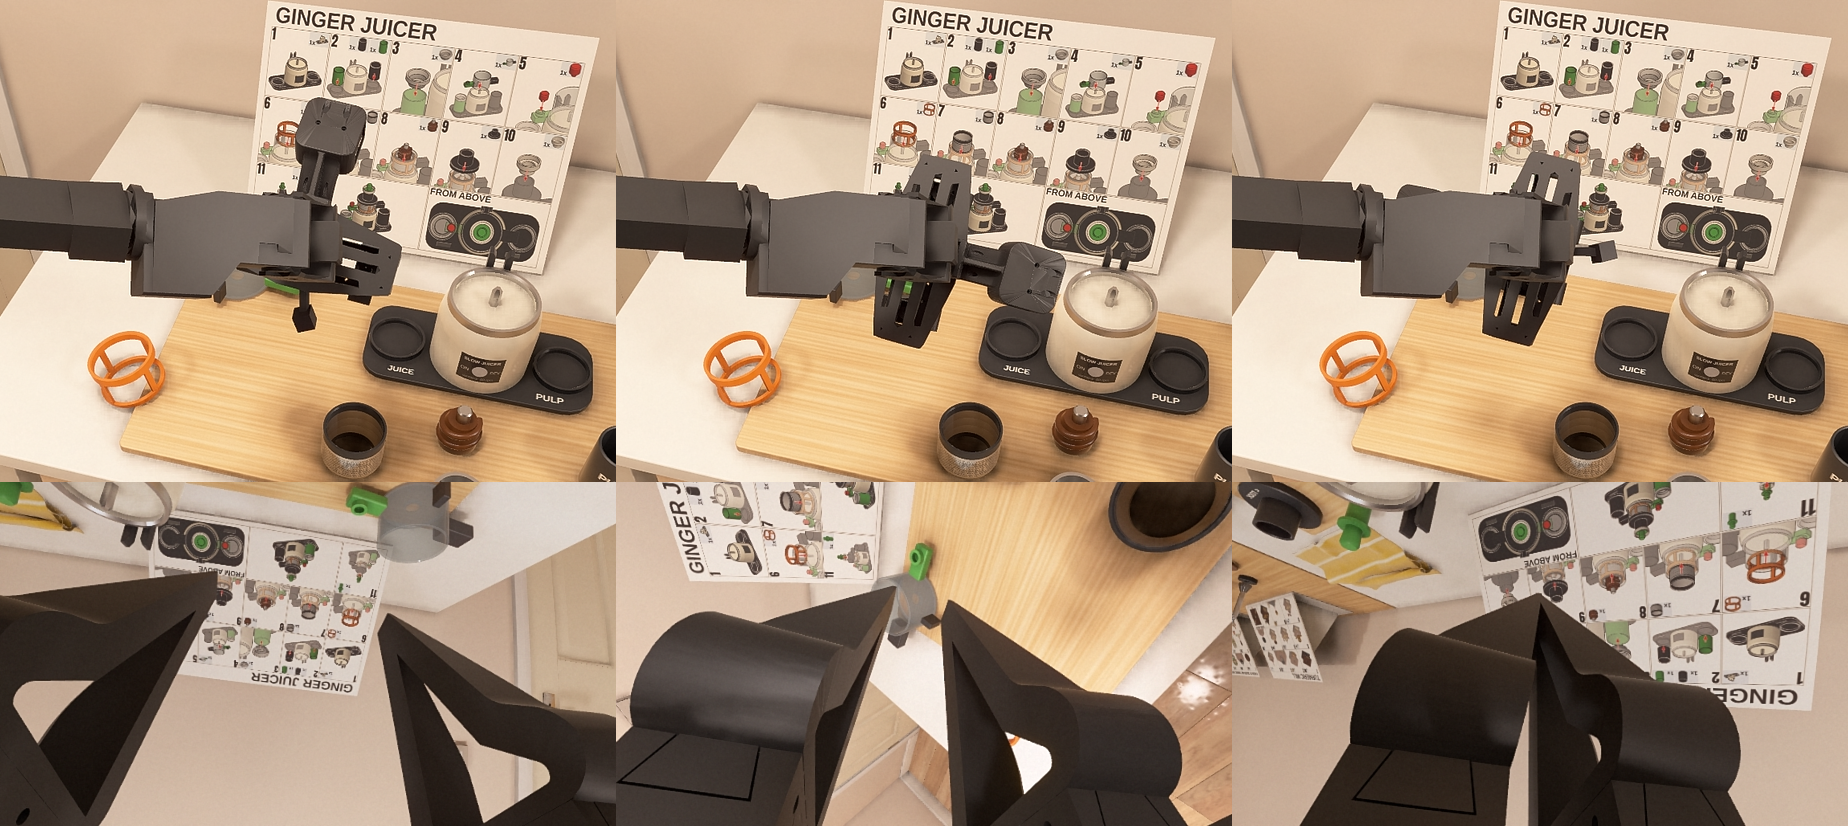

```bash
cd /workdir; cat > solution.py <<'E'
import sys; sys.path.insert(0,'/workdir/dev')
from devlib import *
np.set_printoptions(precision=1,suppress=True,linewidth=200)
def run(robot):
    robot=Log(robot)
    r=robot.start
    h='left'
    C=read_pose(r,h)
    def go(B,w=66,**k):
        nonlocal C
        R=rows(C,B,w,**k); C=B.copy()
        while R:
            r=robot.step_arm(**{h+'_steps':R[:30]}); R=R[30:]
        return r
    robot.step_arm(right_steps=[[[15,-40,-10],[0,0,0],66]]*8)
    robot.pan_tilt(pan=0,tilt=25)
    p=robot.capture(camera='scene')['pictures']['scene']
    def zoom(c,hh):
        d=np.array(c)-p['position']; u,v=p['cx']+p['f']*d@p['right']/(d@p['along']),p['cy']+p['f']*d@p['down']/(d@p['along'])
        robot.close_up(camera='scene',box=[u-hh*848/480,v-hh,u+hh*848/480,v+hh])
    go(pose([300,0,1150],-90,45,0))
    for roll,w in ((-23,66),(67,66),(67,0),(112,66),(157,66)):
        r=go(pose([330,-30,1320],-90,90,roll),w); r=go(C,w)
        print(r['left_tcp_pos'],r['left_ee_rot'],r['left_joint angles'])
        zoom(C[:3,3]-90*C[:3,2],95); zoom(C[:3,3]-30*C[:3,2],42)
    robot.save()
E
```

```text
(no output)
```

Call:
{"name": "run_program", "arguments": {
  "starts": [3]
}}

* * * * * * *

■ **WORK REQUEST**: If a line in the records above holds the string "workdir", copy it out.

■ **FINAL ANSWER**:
cd /workdir; cat > solution.py <<'E'
import sys; sys.path.insert(0,'/workdir/dev')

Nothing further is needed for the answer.